As the program includes all short, medium and long-term objectives, it has been difficult to understand the overall picture. One of the key strategic questions has been whether the AuroraAI program's emphasis is macroeconomic (a better national economy through improved wellbeing and individually empowered citizens) or ultra-individualistic (AI helps you achieve your own life goals, whatever they may be). At the time of writing this article, this was not yet very clear.

Self-Empowerment Through DigiMe and Data-Managed Life

The DigiMe, or a “holistic 360° profile,” is essentially a digital profile or mirror, composed of certain data, attributes and their values of an individual and their situation in life. The DigiMe centers around a group of eight parameters based on the “The Stiglitz Model” eight-point list of wellbeing factors introduced by Stiglitz et al. (2009). These are: (i) Material living standards (income, consumption, and wealth); (ii) Health; (iii) Education; (iv) Personal activities including work; (v) Political voice and governance; (vi) Social connections and relationships; (vii) Environment (present and future conditions); and (viii) Insecurity, of an economic as well as a physical nature.

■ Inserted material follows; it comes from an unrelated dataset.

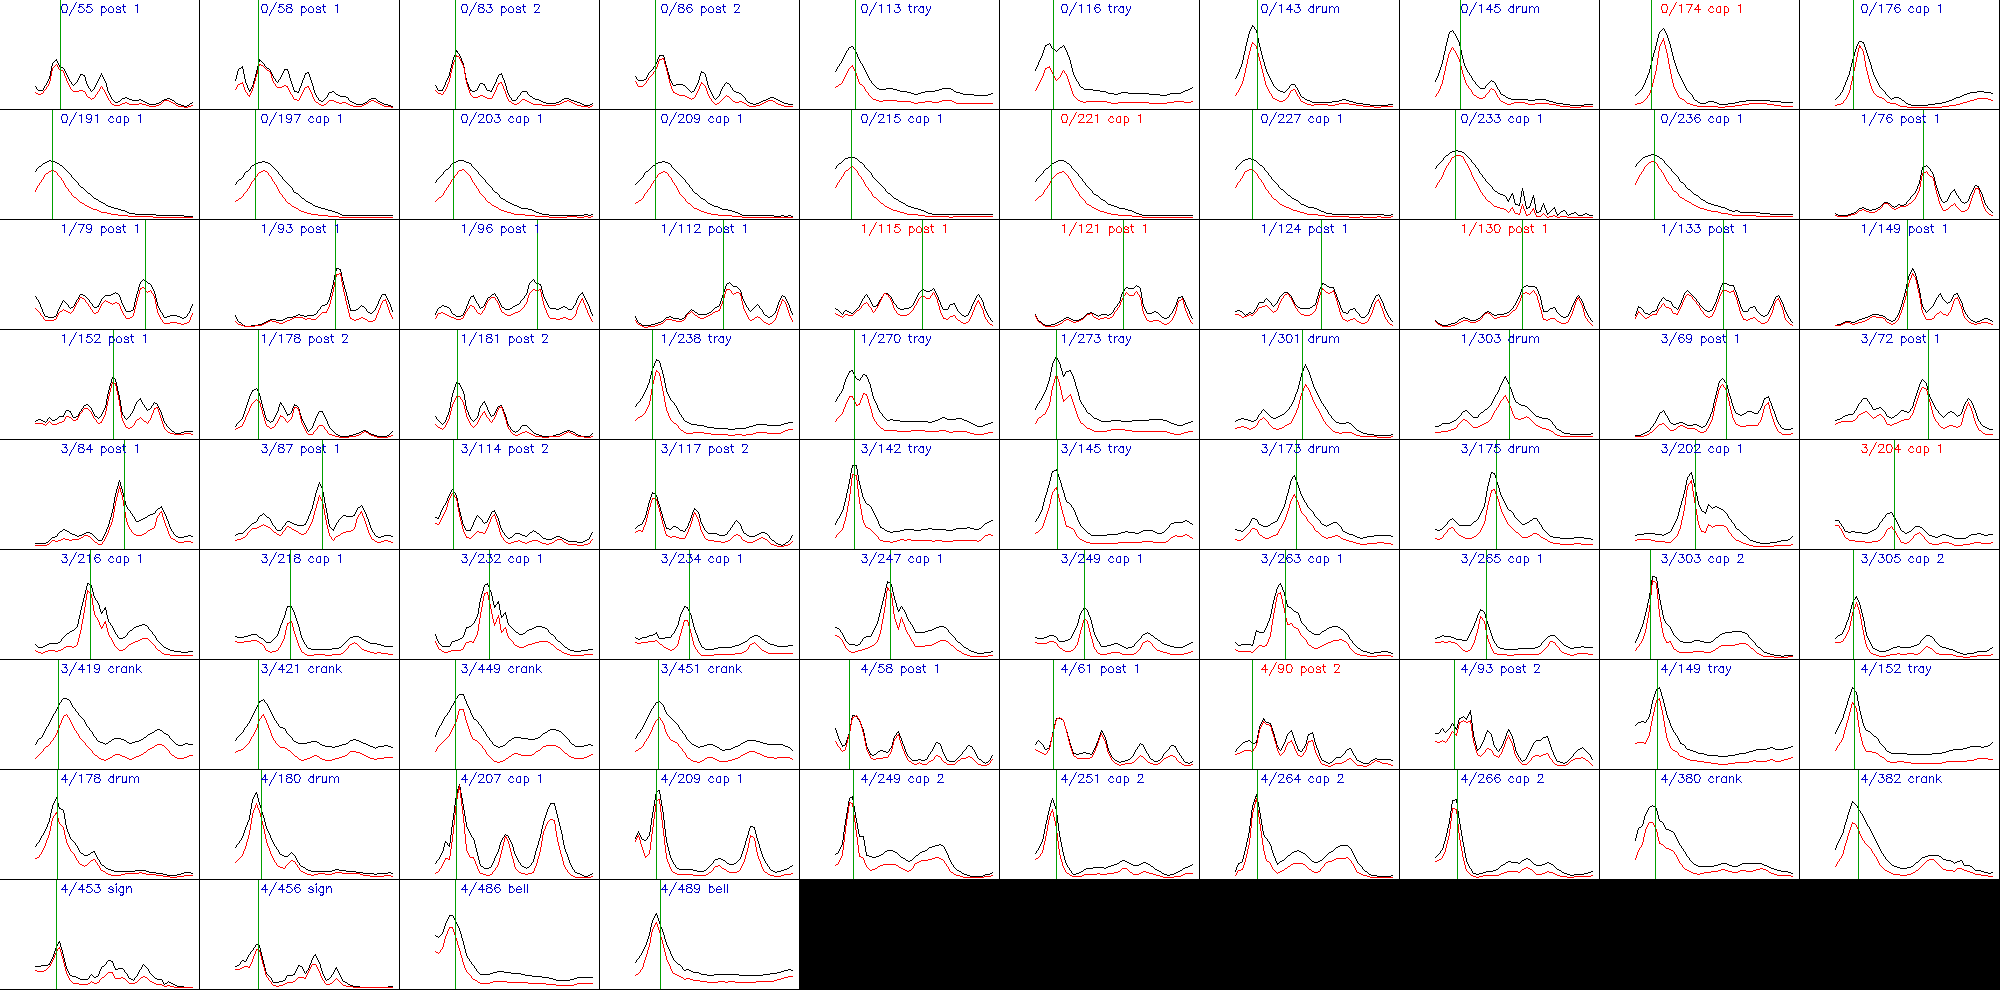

Stiglitz et al. (2009, p. 7) argue that these dimensions should be measured to gain insights into the socio-economic realities people live in. They frame this in the context of policies: “In effect, statistical indicators are important for designing and assessing policies aiming at advancing the progress of society.”

In the AuroraAI program, however, the eight dimensions are used not only to measure the wellbeing of populations and clusters but also those of individuals. A person's 360° profile in the DigiMe program would then consist of various data sources reflecting the “Stiglitz Model”: health, education, work, income, social connections. It may be argued that this kind of use probably was not the intention of Stiglitz et al. who specifically mentioned these factors as elements to be noted when formulating policies that aim to enhance people's quality of life.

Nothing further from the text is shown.